Wer ist der vielversprechendste europäische IoT-Techpreneur? Das wollte EBV Elektronik genau wissen und lobte beim IoT/WT Innovation World Cup 2017 den Sonderpreis „EBV IoT Hero“ aus.

Luke Roberts Bildquelle: © Luke Roberts

Das Wiener Startup Luke Roberts überzeugte mit einer revolutionären Lampentechnik.

Unter dem Motto „EBV IoT Hero“ konnten Startups und Entwickler ihre Produkte rund um das IoT in den Kategorien „Home“, „City“, „Lifestyle“, „Industrial“, „Transportation“, „Healthcare“ und „Retail“ beim Innovation World Cup einreichen. Die Jury-Mitglieder hatten bei der Entscheidungsfindung zum IoT-Hero die Qual der Wahl: Aus mehr als 940 Startups wählten sie 33 Firmen in die Endrunde. Die Luke Roberts GmbH setzte sich schließlich beim finalen Pitch auf der WT Wearable Technologies Conference Europe am 30. Januar in München durch und durfte das Preisgeld von 10.000 Euro in Empfang nehmen. »Wir sind sehr glücklich, uns gegen eine starke Konkurrenz durchgesetzt zu haben. Die Bestätigung, die wir für unsere smarte Leuchte dadurch erhalten haben, ist eine große Motivation für das gesamte Team«, freut sich Robert Kopka, Founder & Managing Director von Luke Roberts. Gemeinsam mit Lukas Pilat hat er das Unternehmen gegründet. Gemeinsam haben sich beide auch im Firmennamen verewigt.

Markt & Technik Bildquelle: © Markt & Technik

Die Gründer von Luke Roberts: Lukas Pilat (links) and Robert Kopka

»Wir wollen Licht dynamisch machen«
Viele Geräte wurden smarter, nur beim Licht blieb alles mehr oder weniger beim Alten. Obwohl jeder Raum beleuchtet wird und Licht erwiesenermaßen einen starken Einfluss auf die Stimmung von Menschen hat, kann man die meisten Leuchten nur ein- und ausschalten. »Wir wollen genau das ändern und Licht dynamisch machen. Wir wollen, dass sich Beleuchtung an uns anpasst und die Räume nach unseren persönlichen Präferenzen ausgeleuchtet sind. Daher haben wir Luke Roberts gegründet«, fasst Kopka die Motivation hinter dem Startup zusammen.

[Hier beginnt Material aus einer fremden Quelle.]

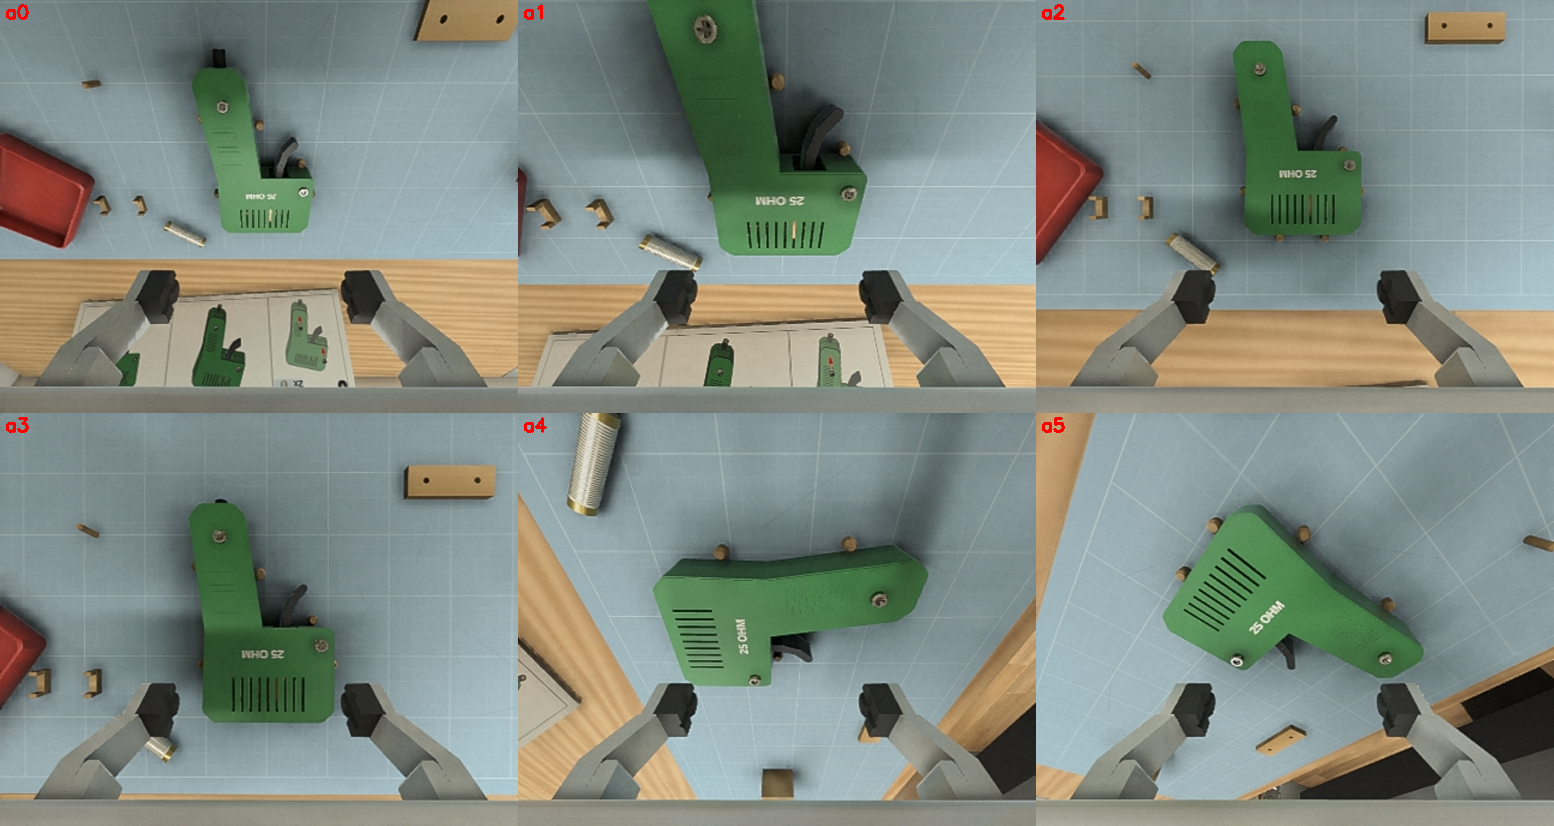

Das gesamte Team hat die letzten Jahre damit verbracht, die neuartige Technologie der Lichtsteuerung zu entwickeln: »Unsere Design-Leuchten sind die weltweit ersten Leuchten, mit denen man das Licht dort platzieren kann, wo man es wirklich braucht, ohne die Leuchte physisch zu bewegen«, beschreibt Kopka. Die innovative „Paint Your Light”-Technologie ermöglicht, durch einfache Malgesten auf einem Smartphone gewisse Bereiche eines Raumes mehr oder weniger auszuleuchten. Mit einer Smartphone-App, die sich über eine drahtlose Bluetooth-Low-Energy-Verbindung mit der Lampe verbindet, können direkte und indirekte Beleuchtung unabhängig voneinander gesteuert oder miteinander kombiniert werden. Außerdem lernt die Leuchte mit Hilfe entsprechender Algorithmen aus dem Nutzungsverhalten ihrer User, um beim Einschalten automatisch die beste Lichtszene zu wählen. Über 16 Millionen Farben schaffen eine behagliche Atmosphäre mit blendfreier indirekter Beleuchtung. Abstimmbares Weiß von 2700 K bis 4000 K liefert bis zu 3000 Lumen Downlight und bis zu 1200 Lumen, wenn die Lampe als Uplight verwendet wird.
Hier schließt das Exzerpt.